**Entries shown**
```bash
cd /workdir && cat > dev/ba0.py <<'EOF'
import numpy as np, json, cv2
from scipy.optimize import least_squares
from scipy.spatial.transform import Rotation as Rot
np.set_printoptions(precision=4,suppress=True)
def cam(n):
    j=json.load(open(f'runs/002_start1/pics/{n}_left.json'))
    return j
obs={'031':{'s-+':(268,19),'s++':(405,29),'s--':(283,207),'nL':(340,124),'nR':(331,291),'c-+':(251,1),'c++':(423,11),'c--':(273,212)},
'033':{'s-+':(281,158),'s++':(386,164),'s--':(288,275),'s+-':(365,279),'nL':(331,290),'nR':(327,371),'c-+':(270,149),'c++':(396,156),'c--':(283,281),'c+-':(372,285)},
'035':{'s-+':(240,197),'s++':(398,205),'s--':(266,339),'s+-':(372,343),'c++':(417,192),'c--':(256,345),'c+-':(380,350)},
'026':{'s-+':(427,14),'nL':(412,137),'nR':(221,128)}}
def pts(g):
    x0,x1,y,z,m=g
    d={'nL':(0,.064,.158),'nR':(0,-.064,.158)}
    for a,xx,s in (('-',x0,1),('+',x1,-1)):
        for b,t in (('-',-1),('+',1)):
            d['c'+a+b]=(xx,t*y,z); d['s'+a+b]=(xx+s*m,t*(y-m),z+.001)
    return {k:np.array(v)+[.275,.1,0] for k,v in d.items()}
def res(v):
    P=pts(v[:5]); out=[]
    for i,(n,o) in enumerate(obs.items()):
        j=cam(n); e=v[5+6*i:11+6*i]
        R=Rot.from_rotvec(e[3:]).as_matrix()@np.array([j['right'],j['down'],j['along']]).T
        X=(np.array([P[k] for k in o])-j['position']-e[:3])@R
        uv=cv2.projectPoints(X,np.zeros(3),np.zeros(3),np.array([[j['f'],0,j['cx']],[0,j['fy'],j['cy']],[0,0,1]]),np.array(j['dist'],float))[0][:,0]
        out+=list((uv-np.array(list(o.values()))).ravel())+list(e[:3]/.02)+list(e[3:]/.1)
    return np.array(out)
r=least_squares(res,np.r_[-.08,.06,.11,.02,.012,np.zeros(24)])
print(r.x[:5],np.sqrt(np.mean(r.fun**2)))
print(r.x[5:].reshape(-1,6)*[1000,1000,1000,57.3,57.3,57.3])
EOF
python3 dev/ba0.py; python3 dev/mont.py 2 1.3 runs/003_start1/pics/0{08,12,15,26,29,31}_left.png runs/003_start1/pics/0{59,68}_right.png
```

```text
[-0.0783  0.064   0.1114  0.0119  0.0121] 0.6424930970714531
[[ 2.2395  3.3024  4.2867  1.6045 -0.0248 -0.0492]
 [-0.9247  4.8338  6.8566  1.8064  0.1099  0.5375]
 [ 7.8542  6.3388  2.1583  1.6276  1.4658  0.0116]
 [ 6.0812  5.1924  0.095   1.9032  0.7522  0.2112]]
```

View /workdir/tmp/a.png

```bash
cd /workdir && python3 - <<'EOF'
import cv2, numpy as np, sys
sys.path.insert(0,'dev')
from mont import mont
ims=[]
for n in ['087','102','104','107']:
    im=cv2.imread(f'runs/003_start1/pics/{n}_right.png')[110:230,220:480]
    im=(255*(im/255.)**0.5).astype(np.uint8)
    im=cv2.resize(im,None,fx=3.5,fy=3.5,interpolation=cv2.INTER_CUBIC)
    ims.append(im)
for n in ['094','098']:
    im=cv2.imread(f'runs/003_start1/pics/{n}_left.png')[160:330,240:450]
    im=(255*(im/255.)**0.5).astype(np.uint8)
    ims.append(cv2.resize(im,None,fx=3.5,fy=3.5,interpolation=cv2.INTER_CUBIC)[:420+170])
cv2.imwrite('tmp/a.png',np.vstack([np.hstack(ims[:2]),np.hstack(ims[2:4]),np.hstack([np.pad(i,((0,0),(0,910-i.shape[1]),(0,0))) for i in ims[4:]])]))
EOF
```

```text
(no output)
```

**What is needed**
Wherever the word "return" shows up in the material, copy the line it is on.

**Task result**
    return j
    return {k:np.array(v)+[.275,.1,0] for k,v in d.items()}
    return np.array(out)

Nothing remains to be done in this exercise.